Actinic Keratosis: The Basics of Pre-Cancerous Skin Lesions

Sara Wilchowski, PA-C & Paul M. Graham, DO

Skin cancer affects nearly 3.3 million individuals each year in the United States. In fact, 1 in 5 people will develop skin cancer during their lifetime. With each additional year, there are more new cases of skin cancer than the combined incidence of breast, prostate, lung, and colon cancer. These statistics are quite alarming and directly related to the three most common types of skin cancer: basal cell carcinoma (BCC), squamous cell carcinoma (SCC), and melanoma. BCC is the most common type of skin cancer with more than 4 million cases diagnosed each year. SCC is the second most common type of skin cancer with more than 1 million cases diagnosed each year. Melanoma accounts for less than 1% of all skin cancer cases, but is responsible for the majority of skin cancer deaths worldwide.

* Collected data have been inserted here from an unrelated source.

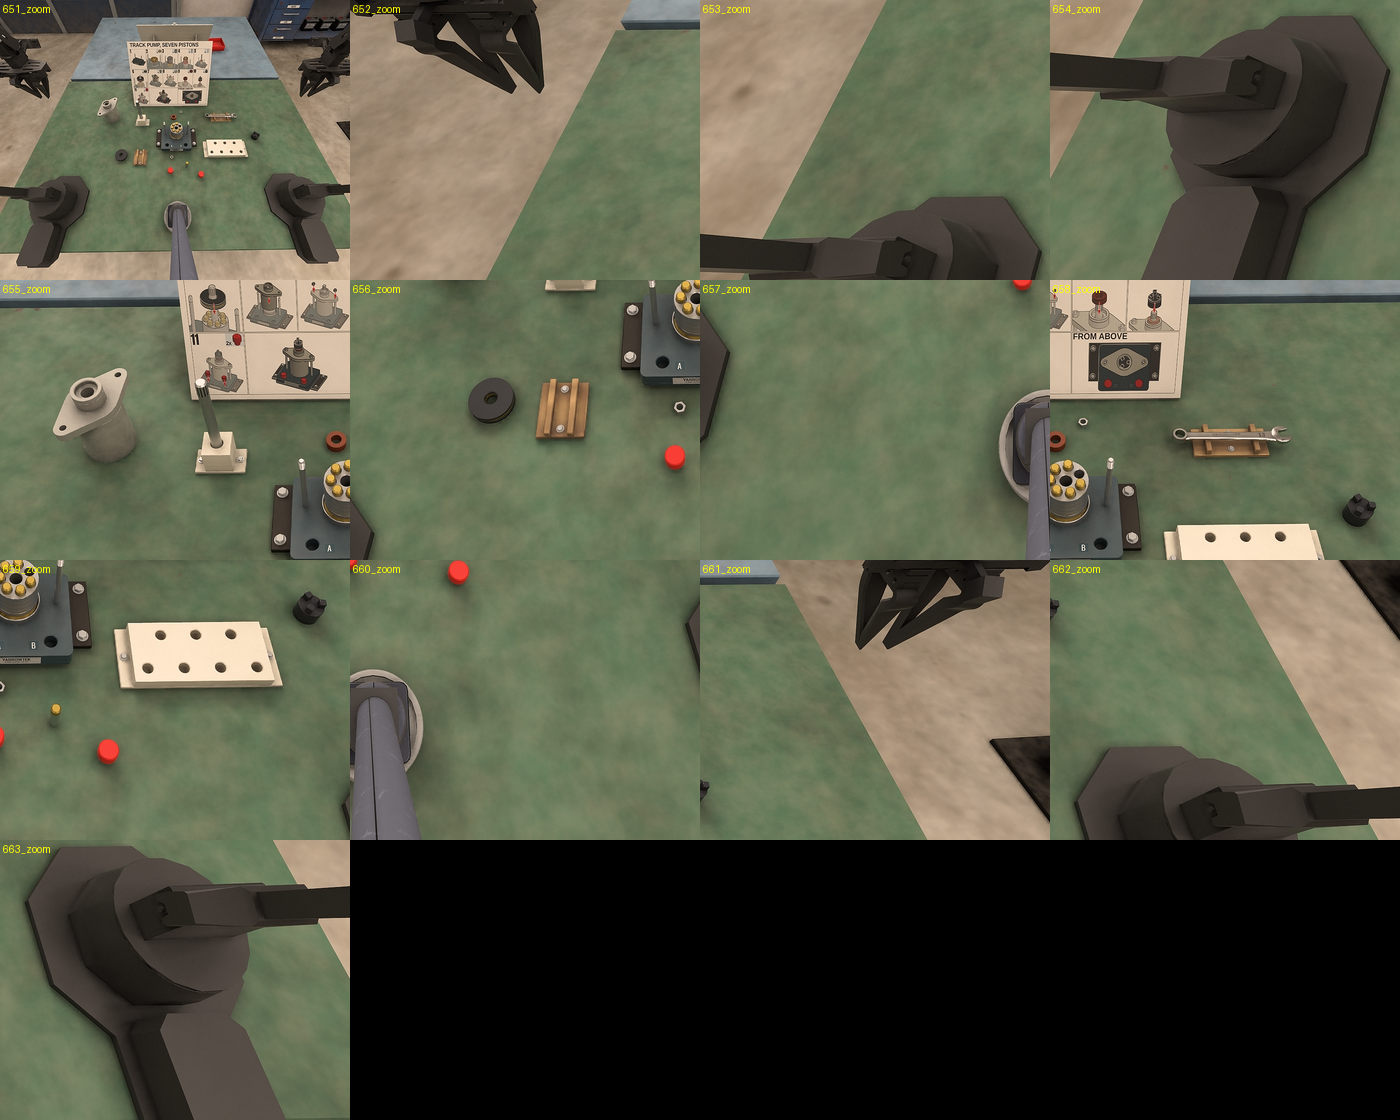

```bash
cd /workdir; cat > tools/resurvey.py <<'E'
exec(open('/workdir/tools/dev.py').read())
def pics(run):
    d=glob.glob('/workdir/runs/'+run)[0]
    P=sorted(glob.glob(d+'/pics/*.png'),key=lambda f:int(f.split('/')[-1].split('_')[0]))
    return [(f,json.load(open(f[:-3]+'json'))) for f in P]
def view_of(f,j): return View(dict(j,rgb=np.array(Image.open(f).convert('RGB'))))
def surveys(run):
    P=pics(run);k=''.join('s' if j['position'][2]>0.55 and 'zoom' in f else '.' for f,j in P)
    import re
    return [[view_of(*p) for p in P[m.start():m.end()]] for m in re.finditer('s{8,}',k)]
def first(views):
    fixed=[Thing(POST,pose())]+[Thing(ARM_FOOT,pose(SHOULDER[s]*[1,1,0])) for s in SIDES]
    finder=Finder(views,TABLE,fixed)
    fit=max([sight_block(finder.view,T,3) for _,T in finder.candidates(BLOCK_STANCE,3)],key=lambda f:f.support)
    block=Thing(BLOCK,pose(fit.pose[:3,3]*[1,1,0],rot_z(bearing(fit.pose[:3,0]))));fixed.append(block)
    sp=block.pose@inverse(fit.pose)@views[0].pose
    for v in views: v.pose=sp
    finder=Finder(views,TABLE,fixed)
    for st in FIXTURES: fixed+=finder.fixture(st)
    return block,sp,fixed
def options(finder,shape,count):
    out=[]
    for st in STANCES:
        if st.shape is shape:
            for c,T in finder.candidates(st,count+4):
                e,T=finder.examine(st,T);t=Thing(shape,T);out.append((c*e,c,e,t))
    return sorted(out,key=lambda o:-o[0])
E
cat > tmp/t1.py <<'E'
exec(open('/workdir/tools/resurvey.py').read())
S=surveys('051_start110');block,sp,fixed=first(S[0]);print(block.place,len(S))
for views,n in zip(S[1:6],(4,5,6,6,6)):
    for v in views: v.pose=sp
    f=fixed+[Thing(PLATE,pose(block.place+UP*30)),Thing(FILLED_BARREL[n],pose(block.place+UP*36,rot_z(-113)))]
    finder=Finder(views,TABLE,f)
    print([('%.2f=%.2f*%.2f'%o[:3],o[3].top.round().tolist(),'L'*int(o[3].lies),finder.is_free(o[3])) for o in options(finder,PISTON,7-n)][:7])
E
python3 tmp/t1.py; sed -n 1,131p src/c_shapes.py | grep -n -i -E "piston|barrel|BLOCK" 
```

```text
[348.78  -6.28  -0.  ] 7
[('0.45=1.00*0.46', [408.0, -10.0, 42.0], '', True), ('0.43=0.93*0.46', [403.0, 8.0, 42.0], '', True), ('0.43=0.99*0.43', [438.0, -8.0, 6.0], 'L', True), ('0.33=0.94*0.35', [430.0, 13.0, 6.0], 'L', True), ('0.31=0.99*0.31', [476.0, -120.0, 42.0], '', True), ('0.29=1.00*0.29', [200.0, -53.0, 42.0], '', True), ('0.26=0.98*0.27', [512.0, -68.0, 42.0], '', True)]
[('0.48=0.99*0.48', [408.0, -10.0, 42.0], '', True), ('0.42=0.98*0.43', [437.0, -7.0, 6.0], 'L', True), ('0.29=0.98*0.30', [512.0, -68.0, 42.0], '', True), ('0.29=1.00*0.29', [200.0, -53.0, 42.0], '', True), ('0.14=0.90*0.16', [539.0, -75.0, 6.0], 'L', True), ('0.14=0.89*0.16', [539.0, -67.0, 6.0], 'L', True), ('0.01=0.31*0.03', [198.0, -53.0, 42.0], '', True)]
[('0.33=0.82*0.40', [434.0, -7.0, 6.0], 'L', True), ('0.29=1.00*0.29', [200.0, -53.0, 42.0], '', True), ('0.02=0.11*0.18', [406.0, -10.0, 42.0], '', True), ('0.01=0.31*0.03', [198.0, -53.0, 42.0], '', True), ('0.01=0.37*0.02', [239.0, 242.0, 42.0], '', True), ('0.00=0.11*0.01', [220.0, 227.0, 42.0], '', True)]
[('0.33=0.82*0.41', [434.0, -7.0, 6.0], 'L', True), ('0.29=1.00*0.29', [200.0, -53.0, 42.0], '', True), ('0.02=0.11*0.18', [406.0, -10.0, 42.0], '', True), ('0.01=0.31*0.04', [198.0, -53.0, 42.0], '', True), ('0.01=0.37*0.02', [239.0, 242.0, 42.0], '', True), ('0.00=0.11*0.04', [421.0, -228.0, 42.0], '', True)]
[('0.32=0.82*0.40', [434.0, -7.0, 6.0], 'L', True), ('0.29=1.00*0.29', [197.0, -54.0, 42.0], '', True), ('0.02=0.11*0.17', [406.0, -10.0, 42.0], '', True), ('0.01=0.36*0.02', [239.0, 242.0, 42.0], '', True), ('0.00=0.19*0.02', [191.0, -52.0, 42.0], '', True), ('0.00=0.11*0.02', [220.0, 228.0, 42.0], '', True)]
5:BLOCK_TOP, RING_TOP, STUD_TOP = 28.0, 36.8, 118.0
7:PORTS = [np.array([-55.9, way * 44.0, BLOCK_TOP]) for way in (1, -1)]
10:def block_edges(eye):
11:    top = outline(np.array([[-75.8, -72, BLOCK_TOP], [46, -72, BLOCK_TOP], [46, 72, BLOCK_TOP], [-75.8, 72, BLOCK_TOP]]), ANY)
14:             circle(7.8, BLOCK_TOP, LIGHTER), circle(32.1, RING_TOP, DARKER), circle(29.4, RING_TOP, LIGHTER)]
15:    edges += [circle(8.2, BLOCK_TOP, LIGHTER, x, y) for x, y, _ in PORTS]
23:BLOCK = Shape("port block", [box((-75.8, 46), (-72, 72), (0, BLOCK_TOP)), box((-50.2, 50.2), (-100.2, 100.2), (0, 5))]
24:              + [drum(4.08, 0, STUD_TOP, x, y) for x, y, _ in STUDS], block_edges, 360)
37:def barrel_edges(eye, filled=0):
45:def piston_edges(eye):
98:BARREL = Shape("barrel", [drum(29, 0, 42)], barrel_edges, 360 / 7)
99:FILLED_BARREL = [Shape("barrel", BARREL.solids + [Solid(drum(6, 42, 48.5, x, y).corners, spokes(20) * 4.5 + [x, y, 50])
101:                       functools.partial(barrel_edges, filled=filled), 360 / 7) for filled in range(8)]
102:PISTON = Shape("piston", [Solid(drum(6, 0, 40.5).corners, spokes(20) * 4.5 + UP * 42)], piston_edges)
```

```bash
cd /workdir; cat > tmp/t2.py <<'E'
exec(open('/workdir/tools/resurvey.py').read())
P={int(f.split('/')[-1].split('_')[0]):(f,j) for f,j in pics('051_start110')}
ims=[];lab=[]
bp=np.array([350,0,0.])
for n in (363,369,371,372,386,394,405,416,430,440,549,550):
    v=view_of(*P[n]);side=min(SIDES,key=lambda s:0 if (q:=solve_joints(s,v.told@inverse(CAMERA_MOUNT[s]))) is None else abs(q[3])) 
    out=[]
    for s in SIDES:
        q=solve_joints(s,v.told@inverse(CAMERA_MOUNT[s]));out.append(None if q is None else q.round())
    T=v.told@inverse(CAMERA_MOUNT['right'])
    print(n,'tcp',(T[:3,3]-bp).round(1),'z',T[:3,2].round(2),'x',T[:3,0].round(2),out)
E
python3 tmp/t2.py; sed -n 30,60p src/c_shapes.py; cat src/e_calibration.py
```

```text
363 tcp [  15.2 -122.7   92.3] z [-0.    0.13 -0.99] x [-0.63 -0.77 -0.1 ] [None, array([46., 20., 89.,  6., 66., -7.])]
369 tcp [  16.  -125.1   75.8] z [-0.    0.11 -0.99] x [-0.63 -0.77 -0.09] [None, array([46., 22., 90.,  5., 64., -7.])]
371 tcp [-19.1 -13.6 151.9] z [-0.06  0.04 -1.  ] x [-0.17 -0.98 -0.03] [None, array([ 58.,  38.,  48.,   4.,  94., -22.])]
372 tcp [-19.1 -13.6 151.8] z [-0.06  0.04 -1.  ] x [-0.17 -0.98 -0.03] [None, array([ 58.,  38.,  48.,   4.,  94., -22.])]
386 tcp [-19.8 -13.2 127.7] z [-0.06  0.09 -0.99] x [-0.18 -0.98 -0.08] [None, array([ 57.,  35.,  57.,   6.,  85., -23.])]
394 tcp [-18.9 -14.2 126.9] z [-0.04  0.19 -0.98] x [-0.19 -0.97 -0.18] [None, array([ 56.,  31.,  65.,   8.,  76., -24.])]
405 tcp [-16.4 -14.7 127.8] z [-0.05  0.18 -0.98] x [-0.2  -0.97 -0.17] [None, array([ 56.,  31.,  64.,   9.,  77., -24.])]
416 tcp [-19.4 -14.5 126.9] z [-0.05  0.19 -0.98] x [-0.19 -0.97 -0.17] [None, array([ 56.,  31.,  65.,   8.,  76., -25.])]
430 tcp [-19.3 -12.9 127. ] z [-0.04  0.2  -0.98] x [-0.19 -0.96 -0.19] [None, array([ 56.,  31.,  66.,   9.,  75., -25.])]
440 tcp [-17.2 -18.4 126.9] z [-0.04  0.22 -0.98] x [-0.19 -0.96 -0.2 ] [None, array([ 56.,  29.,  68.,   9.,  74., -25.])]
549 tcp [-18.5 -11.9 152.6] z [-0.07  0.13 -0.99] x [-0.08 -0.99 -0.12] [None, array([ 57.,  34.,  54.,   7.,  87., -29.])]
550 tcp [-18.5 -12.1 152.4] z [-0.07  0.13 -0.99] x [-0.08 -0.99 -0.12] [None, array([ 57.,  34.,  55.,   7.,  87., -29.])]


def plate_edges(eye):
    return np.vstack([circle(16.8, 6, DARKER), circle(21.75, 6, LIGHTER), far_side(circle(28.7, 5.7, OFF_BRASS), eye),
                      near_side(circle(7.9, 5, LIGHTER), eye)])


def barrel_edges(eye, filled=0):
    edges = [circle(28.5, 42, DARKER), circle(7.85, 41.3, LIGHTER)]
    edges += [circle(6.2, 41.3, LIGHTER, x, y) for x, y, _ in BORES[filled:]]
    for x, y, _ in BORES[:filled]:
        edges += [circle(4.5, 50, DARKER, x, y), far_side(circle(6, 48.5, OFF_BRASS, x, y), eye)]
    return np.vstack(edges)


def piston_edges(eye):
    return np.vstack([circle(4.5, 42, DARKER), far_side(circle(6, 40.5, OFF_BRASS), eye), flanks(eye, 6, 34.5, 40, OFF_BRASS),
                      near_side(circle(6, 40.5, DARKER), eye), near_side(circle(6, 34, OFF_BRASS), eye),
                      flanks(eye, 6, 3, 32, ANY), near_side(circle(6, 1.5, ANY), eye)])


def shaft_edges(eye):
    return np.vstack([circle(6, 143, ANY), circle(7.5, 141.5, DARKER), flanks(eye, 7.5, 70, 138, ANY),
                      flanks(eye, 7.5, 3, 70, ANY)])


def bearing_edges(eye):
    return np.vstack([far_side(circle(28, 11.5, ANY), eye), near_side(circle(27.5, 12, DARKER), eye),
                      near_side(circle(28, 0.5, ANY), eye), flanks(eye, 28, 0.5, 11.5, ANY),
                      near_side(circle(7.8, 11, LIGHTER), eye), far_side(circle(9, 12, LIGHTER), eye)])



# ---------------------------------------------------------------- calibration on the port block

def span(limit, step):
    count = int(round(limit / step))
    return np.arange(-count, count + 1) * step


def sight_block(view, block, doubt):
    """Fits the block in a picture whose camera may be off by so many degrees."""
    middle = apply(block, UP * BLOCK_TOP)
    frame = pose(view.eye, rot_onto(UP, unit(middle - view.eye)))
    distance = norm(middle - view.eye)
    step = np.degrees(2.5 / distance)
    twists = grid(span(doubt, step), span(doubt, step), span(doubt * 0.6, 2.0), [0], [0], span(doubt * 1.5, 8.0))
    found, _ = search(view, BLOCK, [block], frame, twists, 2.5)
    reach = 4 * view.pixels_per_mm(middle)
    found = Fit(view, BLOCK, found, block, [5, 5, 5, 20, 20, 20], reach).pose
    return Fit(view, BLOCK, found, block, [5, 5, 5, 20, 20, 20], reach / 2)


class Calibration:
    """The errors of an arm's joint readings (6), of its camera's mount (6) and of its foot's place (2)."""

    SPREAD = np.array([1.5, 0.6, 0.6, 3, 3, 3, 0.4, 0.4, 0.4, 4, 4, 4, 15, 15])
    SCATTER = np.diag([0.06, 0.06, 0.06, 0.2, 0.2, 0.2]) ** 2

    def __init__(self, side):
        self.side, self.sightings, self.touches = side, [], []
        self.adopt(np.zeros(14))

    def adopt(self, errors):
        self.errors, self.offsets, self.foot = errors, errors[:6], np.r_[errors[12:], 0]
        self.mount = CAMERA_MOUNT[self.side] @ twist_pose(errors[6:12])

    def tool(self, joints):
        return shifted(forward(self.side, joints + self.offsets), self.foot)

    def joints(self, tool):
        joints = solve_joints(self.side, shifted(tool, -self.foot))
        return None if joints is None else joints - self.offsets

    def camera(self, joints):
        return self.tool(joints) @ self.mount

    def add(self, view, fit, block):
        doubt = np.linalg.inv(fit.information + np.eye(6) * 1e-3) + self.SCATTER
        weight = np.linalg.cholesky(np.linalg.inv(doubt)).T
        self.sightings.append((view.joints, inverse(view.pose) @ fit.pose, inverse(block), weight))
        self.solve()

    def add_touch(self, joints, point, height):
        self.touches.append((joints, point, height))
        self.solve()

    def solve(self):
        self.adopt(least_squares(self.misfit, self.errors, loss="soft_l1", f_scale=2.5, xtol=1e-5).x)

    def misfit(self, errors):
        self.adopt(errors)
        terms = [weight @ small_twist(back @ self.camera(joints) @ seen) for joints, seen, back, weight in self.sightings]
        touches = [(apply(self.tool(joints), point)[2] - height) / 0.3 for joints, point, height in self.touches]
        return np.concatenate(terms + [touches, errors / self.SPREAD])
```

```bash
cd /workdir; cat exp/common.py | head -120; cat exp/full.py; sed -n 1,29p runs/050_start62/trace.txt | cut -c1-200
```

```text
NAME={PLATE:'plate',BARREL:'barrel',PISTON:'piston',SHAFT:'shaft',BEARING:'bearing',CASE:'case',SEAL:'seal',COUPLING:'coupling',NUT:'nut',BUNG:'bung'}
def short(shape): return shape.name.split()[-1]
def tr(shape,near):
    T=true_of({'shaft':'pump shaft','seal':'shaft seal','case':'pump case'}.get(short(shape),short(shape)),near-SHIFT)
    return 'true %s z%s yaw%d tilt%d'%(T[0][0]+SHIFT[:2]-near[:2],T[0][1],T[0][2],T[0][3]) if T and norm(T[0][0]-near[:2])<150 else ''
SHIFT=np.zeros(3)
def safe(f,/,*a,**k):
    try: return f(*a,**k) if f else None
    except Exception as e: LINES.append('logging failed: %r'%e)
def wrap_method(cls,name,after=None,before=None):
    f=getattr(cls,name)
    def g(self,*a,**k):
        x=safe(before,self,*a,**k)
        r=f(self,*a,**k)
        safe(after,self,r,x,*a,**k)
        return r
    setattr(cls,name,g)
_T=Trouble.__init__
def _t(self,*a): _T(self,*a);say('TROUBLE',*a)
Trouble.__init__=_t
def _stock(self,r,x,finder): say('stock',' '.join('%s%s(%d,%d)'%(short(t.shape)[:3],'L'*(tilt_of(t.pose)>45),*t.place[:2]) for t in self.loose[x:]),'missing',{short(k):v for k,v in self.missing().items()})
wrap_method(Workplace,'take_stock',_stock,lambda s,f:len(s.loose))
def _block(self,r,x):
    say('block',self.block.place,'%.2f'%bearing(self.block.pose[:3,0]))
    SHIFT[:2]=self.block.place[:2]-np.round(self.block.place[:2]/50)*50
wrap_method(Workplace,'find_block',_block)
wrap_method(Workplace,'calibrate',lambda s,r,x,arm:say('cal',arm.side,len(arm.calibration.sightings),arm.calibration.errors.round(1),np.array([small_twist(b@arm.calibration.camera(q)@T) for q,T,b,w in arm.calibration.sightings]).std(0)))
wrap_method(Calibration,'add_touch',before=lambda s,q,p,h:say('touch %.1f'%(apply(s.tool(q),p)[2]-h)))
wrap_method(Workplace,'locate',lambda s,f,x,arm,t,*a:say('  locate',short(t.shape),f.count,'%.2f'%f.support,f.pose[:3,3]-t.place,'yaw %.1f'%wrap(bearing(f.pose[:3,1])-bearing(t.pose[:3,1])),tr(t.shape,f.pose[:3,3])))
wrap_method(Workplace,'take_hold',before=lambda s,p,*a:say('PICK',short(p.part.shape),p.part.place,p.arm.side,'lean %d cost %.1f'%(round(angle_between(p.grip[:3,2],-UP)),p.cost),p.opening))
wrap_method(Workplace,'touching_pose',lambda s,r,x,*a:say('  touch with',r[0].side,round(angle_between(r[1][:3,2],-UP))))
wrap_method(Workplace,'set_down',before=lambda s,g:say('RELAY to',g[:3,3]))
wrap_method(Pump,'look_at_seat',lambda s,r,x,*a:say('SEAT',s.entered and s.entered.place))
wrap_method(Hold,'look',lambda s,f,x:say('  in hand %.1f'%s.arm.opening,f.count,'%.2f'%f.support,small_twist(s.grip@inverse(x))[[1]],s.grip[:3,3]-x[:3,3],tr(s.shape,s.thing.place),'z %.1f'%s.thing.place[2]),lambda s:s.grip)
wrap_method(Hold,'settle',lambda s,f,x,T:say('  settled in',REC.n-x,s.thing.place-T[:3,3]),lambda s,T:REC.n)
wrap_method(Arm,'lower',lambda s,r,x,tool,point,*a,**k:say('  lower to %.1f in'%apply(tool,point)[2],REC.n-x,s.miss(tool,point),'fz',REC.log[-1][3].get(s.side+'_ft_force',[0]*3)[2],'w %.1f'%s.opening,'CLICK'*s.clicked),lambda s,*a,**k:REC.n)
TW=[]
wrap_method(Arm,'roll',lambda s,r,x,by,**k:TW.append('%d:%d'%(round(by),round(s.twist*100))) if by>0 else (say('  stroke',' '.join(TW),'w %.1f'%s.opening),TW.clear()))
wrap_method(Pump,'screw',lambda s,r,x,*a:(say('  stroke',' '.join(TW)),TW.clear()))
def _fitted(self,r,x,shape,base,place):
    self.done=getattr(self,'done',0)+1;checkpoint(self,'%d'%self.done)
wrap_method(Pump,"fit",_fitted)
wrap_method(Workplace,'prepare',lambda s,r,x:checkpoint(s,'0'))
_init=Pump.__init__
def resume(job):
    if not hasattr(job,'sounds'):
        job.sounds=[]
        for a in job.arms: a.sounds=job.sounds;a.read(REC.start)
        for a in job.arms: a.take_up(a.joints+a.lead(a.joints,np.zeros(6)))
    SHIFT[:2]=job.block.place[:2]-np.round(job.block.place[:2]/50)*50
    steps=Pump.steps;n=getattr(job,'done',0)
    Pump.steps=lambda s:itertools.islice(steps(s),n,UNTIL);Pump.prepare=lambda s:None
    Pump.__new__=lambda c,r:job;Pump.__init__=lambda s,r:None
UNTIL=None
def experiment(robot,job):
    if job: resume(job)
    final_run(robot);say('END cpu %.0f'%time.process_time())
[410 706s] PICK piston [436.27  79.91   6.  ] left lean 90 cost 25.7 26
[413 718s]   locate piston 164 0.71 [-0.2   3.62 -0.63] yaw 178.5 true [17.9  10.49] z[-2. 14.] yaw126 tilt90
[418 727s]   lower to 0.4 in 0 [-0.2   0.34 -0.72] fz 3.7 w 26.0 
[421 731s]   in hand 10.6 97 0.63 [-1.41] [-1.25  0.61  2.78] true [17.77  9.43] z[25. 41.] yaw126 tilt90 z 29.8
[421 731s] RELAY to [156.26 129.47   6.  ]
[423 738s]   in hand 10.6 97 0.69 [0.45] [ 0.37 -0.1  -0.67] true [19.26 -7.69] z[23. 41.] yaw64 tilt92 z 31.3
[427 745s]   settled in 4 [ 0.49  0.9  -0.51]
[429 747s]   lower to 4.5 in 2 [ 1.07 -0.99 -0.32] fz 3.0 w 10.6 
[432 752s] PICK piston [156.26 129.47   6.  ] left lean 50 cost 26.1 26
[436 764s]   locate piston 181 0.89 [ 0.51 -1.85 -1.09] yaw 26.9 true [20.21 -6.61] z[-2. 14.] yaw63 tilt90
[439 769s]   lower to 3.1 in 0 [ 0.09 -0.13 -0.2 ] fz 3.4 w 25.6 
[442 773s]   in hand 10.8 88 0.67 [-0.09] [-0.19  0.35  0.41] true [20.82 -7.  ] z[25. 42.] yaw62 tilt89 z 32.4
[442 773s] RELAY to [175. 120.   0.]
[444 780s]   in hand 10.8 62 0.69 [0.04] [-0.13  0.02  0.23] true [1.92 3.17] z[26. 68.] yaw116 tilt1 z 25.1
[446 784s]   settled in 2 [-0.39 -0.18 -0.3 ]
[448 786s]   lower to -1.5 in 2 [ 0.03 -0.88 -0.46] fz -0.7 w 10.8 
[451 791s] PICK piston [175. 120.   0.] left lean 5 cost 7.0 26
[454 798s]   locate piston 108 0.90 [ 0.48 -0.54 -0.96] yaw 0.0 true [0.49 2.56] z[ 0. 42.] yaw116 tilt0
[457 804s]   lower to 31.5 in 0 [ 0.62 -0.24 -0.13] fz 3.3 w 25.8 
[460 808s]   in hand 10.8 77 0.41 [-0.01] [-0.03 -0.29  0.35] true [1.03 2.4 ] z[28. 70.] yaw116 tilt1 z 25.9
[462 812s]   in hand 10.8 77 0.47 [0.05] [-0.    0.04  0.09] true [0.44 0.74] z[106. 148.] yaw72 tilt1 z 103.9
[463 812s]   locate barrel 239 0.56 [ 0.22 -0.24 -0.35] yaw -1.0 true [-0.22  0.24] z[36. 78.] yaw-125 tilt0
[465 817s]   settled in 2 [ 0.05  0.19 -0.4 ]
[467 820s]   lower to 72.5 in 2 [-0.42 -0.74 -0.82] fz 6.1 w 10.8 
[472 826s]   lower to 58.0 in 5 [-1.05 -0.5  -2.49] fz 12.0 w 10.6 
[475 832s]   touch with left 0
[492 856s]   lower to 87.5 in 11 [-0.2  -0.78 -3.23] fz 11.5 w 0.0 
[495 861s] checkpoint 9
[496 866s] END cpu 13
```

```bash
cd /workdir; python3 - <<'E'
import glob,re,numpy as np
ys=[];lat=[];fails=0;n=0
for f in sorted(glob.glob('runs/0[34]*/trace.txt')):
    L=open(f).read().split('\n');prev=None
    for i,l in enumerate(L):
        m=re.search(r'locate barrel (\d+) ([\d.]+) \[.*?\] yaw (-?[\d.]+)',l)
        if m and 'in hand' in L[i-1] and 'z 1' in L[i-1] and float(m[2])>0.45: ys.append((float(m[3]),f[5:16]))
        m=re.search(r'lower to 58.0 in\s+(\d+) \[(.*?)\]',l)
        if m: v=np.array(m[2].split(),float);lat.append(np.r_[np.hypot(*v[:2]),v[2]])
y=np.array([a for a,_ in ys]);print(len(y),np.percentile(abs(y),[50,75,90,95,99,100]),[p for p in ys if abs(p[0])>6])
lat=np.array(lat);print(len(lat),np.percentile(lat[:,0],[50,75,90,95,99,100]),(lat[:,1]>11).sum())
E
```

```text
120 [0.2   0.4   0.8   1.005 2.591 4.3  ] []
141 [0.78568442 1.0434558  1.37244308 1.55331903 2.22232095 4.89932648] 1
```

glassYou may not have received a signficant sunburn over the years or even remember getting a bad sunburn as a child, but you must understand that these skin cancers are not directly related to recent sunburns. Rather, they are related to the accumulation of UV-exposure over many decades.  Think of this concept by imagining an empty drinking glass being filled up with water. Each time you venture outside during the day, several drops fill the glass. The amusement park that you were at for 10 hours on that hot July day, a small pour of water fills the glass. The blistering sunburn that you received at age 5, a large pour of water fills the glass. The many years of tanning bed use, a very large pour of water fills the glass. At this point, is the glass of water full? Well, that is the question we are trying to figure out. The exact size your drinking glass depends on your skin’s ability to protect and repair UV-induced damage. This also depends on what precautions you have taken to protect your skin from the sun, including the use of sunscreen, seeking shade, and wearing sun-protective clothing. According a study by Godar et al., individuals aged 19-40 have an average lifetime accumulated UV-exposure of 47%, while ages 41-59 have a total lifetime accumulated UV-exposure of 74%. This data demonstrates that if good sun protection practices are initiated at an early age, the total accumulated UV-exposure will slow and be significantly less than the average US citizen in comparison.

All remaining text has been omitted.